Their adaptability in a range of cuisines, from the robust flavors of Mediterranean food to the subtle nuances of Asian dishes, speaks volumes about their culinary importance. These unassuming ‘fruits’ are packed with vitamins and fiber, making them a wholesome choice for any meal. The next time you add some string beans to your shopping list, remember, you’re not just buying a vegetable side dish, but a fruit that’s as nutritionally rich as it is culinary versatile.

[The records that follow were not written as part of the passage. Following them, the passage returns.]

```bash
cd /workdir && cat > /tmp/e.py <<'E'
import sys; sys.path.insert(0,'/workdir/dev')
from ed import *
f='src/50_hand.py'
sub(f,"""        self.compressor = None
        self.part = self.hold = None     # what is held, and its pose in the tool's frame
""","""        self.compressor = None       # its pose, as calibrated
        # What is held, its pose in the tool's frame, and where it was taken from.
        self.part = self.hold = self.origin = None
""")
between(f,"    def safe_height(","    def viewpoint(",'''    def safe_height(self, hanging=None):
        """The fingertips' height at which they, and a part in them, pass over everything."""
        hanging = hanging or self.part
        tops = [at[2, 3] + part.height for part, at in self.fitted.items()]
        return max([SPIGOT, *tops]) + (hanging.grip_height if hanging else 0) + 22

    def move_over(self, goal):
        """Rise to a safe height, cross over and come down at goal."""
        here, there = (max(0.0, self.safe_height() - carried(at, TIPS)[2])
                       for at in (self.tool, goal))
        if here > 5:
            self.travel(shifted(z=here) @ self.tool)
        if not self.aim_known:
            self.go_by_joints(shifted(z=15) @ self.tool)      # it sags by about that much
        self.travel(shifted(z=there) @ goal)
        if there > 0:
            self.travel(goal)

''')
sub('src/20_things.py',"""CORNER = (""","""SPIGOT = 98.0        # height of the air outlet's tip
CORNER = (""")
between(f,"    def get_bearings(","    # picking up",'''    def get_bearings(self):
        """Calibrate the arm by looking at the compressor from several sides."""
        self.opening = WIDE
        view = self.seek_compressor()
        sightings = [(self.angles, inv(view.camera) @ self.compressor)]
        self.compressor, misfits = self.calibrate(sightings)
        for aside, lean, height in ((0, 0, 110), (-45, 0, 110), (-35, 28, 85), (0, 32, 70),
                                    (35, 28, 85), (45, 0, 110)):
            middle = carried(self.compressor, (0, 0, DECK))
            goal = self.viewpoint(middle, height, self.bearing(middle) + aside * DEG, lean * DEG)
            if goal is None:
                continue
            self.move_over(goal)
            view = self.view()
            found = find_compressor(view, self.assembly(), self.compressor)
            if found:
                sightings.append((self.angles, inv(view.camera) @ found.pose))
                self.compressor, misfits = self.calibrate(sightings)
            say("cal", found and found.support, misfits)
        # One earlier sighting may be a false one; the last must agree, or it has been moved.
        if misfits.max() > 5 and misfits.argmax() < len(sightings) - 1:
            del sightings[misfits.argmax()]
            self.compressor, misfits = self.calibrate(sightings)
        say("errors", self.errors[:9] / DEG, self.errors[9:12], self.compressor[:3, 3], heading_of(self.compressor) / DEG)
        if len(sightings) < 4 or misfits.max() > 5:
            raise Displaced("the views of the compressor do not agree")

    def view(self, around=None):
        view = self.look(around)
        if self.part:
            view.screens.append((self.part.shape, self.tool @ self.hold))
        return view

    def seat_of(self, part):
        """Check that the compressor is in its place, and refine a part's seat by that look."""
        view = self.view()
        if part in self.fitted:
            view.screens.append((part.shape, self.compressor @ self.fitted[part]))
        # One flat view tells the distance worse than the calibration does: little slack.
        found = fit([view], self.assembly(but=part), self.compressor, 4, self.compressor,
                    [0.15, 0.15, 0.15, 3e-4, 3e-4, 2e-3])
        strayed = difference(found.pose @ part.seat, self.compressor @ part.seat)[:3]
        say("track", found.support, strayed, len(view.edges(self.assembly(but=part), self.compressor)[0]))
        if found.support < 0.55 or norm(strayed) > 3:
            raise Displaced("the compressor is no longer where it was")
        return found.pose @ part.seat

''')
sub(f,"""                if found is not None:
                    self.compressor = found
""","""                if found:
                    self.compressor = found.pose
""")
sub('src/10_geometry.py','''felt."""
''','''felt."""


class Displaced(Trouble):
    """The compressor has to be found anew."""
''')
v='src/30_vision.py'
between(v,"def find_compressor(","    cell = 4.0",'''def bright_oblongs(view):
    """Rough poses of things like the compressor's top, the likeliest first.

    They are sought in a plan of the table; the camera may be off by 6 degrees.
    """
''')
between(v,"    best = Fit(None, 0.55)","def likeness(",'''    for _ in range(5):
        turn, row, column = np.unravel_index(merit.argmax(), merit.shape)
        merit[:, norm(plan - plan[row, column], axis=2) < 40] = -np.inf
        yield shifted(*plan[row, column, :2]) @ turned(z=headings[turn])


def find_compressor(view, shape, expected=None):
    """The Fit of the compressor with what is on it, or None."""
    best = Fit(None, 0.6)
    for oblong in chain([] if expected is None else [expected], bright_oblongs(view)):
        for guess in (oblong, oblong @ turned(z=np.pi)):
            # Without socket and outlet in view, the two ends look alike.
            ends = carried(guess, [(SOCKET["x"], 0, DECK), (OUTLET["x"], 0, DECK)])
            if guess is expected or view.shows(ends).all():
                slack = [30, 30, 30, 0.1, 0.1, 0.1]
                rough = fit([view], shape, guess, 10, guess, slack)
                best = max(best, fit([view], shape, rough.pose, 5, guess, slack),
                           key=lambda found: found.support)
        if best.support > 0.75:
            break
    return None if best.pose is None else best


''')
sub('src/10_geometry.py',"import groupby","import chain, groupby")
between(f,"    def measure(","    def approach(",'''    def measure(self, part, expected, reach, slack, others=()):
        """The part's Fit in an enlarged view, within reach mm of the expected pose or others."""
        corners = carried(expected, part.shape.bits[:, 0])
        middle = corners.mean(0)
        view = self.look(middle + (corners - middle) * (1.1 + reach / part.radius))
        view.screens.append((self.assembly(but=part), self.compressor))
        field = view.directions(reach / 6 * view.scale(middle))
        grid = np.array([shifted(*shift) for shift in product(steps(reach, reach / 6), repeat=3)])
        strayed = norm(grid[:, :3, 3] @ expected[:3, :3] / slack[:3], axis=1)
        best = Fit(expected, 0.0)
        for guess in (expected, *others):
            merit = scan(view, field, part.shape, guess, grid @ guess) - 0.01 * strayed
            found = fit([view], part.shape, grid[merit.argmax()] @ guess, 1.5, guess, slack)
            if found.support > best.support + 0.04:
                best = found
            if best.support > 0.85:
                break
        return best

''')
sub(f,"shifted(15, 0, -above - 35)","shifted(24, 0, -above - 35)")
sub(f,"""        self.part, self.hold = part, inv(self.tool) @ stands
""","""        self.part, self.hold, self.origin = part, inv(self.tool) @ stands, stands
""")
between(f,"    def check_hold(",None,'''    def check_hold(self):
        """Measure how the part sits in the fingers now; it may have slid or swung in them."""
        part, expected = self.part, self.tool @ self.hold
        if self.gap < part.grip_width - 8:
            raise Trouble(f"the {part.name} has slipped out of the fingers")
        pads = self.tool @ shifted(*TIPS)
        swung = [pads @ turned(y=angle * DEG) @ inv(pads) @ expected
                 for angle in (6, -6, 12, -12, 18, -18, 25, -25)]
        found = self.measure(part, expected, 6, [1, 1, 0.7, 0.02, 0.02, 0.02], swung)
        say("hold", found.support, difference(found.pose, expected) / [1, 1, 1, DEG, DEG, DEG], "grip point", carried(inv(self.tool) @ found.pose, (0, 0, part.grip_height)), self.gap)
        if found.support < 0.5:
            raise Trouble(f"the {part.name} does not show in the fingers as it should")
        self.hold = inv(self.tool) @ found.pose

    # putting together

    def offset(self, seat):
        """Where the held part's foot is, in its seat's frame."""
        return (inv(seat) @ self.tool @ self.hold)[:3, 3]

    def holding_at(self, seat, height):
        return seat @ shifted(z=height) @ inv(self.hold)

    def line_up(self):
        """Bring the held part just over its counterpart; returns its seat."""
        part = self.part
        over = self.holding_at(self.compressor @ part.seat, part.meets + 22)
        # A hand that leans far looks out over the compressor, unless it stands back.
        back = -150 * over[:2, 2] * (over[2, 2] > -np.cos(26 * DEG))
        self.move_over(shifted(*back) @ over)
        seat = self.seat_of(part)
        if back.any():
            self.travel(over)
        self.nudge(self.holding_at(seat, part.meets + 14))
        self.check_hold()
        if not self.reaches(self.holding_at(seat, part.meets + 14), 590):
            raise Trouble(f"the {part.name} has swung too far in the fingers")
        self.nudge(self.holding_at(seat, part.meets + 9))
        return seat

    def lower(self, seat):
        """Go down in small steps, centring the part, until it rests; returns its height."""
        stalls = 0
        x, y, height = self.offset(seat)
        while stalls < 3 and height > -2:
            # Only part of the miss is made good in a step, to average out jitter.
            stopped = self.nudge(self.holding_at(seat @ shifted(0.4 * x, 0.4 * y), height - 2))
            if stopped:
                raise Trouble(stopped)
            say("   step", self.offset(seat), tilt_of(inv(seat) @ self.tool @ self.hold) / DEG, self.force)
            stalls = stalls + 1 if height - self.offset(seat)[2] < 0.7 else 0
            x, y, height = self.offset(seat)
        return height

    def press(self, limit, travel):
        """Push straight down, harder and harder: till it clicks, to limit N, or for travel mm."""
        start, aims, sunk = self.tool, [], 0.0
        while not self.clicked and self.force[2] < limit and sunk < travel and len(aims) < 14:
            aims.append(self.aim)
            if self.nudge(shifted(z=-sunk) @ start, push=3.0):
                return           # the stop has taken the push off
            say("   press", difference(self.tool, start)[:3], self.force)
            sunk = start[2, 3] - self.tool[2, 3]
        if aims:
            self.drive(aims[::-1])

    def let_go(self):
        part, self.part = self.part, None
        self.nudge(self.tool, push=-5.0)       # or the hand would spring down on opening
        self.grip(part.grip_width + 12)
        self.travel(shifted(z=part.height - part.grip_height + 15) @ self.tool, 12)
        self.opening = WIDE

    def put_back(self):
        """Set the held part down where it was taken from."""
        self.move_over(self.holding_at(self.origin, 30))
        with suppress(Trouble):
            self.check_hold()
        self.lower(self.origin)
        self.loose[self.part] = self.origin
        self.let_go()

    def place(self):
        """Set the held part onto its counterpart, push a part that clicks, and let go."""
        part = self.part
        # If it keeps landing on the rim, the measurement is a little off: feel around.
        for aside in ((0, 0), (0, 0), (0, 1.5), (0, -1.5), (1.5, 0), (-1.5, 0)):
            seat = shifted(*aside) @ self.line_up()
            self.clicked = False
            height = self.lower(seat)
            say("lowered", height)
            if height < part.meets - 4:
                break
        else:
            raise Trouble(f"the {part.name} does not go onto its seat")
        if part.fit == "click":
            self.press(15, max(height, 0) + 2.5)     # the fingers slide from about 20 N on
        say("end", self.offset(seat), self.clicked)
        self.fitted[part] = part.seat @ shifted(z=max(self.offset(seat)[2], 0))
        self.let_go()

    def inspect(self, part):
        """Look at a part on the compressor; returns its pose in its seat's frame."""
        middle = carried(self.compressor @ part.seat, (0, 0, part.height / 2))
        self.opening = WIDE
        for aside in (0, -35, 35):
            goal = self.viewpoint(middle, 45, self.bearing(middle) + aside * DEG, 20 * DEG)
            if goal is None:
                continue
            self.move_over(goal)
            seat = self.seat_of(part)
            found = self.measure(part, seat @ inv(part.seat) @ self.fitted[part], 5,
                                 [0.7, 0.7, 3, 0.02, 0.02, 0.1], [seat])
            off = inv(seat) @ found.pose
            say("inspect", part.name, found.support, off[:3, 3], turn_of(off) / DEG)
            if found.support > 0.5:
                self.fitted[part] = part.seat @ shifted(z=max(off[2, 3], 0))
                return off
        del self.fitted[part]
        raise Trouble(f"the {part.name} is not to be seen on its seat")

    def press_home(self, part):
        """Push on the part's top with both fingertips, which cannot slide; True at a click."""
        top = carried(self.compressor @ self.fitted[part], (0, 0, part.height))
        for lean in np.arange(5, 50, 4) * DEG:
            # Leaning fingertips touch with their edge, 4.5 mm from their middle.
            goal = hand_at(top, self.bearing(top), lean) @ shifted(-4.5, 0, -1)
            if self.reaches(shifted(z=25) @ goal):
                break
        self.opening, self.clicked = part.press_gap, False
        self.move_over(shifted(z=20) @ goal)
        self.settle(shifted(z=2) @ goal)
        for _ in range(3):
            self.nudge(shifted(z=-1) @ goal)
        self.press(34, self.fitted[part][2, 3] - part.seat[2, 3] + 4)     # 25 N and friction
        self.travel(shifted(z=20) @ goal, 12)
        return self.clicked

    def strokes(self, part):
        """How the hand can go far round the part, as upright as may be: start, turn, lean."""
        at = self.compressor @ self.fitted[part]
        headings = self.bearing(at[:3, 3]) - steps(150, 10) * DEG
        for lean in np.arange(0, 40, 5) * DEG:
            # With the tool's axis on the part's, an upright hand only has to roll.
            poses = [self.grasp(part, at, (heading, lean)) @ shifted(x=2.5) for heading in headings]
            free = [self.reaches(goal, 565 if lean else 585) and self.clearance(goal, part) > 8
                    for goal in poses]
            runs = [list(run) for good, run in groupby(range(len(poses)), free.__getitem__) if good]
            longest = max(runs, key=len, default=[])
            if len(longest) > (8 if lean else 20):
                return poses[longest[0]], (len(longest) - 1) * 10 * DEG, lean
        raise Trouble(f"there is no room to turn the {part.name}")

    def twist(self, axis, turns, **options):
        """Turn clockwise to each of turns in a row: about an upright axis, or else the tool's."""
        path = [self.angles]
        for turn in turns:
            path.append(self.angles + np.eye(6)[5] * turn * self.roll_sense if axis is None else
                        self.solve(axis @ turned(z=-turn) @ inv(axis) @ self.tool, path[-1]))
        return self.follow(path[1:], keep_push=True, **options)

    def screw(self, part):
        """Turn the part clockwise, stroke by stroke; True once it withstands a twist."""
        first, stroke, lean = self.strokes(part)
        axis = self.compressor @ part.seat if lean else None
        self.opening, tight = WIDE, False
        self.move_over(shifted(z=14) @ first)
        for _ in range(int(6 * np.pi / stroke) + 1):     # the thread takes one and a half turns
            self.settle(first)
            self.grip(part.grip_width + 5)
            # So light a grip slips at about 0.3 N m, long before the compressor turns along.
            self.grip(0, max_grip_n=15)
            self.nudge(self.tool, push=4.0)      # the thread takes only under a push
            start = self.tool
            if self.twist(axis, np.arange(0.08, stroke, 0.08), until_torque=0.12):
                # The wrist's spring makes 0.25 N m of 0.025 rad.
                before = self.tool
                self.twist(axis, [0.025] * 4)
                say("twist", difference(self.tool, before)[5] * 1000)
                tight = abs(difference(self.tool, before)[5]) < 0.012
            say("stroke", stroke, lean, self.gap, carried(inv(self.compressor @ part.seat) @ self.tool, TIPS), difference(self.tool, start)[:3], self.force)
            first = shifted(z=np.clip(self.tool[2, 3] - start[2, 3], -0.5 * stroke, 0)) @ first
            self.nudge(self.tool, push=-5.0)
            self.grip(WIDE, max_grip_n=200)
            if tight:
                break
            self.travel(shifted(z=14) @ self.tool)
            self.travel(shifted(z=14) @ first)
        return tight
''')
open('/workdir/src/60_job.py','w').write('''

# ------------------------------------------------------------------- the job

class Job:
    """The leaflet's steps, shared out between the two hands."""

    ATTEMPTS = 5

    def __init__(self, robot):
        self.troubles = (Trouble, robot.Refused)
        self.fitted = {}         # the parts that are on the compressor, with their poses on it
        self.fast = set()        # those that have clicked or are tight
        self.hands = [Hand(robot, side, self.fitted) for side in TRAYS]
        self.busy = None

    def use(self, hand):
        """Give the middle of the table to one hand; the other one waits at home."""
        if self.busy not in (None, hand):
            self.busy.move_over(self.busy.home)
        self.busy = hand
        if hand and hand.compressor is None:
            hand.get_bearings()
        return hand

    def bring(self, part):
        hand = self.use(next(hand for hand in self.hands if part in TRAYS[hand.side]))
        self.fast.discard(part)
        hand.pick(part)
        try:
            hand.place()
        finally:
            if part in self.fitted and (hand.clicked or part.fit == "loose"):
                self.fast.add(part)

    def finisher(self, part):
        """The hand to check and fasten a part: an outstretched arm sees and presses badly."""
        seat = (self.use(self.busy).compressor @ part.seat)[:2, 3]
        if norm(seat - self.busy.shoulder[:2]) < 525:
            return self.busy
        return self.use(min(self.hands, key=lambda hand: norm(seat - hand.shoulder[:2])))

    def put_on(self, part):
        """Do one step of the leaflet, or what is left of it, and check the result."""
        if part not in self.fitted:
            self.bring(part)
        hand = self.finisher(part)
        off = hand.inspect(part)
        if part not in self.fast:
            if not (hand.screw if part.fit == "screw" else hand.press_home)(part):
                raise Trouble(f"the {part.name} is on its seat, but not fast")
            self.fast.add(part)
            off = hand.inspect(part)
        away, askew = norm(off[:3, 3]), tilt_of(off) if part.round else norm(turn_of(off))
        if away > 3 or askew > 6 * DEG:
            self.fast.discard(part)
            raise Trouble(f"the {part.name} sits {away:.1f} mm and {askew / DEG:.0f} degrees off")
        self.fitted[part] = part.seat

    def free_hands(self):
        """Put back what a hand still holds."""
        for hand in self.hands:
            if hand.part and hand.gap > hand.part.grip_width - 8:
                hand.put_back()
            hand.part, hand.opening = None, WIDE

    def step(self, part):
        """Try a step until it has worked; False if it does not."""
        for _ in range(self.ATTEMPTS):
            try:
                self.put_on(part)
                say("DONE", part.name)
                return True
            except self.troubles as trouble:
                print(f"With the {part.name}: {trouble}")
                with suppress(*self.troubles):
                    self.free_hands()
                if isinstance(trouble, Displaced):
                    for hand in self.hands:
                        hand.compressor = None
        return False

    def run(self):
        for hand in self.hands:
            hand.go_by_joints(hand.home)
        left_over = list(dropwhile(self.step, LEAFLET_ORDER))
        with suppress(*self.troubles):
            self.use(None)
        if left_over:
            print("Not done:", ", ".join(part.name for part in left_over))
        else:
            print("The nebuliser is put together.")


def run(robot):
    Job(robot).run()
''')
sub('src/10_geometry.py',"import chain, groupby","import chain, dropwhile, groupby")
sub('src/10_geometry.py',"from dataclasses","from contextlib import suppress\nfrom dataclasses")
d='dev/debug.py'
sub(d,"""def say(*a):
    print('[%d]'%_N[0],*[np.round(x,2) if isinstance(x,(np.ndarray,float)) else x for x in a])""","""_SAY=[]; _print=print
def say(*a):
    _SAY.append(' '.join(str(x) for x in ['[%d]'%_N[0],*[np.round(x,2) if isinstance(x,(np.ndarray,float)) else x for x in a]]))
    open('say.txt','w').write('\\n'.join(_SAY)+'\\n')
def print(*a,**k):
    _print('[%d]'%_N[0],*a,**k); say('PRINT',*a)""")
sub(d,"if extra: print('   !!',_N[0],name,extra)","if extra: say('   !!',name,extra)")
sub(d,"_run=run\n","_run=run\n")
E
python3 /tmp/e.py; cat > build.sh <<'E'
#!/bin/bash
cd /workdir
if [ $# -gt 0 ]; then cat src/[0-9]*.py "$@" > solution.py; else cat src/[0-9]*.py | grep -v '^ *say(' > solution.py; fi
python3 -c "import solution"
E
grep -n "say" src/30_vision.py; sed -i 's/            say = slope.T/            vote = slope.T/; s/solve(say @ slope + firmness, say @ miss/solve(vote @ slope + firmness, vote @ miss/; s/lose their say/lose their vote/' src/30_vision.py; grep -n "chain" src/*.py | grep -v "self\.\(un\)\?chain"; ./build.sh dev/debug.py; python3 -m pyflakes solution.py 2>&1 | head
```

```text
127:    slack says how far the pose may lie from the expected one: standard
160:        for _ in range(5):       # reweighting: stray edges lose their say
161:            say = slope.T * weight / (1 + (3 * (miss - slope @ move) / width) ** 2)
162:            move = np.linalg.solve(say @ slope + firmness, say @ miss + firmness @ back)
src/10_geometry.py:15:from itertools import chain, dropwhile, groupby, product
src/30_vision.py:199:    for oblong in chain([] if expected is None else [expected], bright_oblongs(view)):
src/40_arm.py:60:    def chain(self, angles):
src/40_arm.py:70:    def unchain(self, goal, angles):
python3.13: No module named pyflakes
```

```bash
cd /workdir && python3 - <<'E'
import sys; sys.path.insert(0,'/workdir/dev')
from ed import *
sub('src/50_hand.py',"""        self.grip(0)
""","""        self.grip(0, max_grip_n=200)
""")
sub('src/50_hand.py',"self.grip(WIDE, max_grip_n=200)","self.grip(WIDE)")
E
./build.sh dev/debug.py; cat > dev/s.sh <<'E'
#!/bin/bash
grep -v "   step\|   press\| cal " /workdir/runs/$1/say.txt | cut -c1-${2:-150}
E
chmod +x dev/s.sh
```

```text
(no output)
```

Did any of these surprise you? It’s fascinating how our culinary habits can shape our understanding of food categories, isn’t it?

To wrap up, we’ve explored the fascinating world of fruits, only to find that many items we’ve long considered vegetables are in fact fruits. From the savory tomatoes that adorn our salads and pasta to the crunchy peppers we sauté in stir-fries, to the hearty pumpkins we carve at Halloween, these are all fruits in disguise. Even legumes such as beans, peas, lentils, and peanuts technically fall into the fruit category, illustrating the complexity and diversity within the world of botany.

Understanding the difference between fruits and vegetables is more than a matter of semantics. It can reshape our perception of the natural world, enrich our culinary experiences, and even enhance our dietary choices. It’s a testament to the beauty and diversity of nature, reminding us that things aren’t always as they seem.

With this newfound knowledge, don’t hesitate to share these surprising revelations with your friends and family. After all, who wouldn’t be intrigued to know that their favorite vegetable might just be a fruit? Knowledge has a way of enhancing our everyday experiences, and this is no exception.

So, the next time you’re preparing a meal or strolling down the produce aisle, remember: Not everything is as it appears at first glance. And that’s the true beauty of nature’s bounty!


Can a fruit be a vegetable at the same time?

While the botanical definition of fruits and vegetables is distinct, in culinary terms, there can be overlap. Many botanical fruits like tomatoes, cucumbers, and peppers are treated as vegetables in the kitchen due to their taste and usage in recipes. So, in a culinary sense, they can be considered both.

Is it true that bananas are berries?

Yes, surprisingly, bananas are technically berries. A berry is a fleshy fruit that comes from a single ovary of a flower and has seeds inside. So, botanically speaking, bananas fit the description of a berry.

Why are some fruits sweet and others not?

The sweetness in fruits comes from natural sugars that develop as the fruit grows and matures. The level of sweetness can vary based on a variety of factors, including the type of fruit, the specific variety, and how ripe the fruit is. Some fruits, like berries and melons, tend to be sweeter, while others, like avocados and tomatoes, are less so.

Are all nuts and seeds fruits?

Not all seeds and nuts are fruits, but many are. Botanically speaking, fruits develop from the ovary of a flower and contain seeds. So, seeds are a part of the fruit, but they aren’t fruits themselves. As for nuts, while culinary nuts like almonds are seeds, true nuts, like acorns, are indeed fruits.

Are mushrooms considered vegetables?

While mushrooms are often found in the produce section and used like vegetables in cooking, they are actually a type of fungi and not classified as either a fruit or vegetable botanically.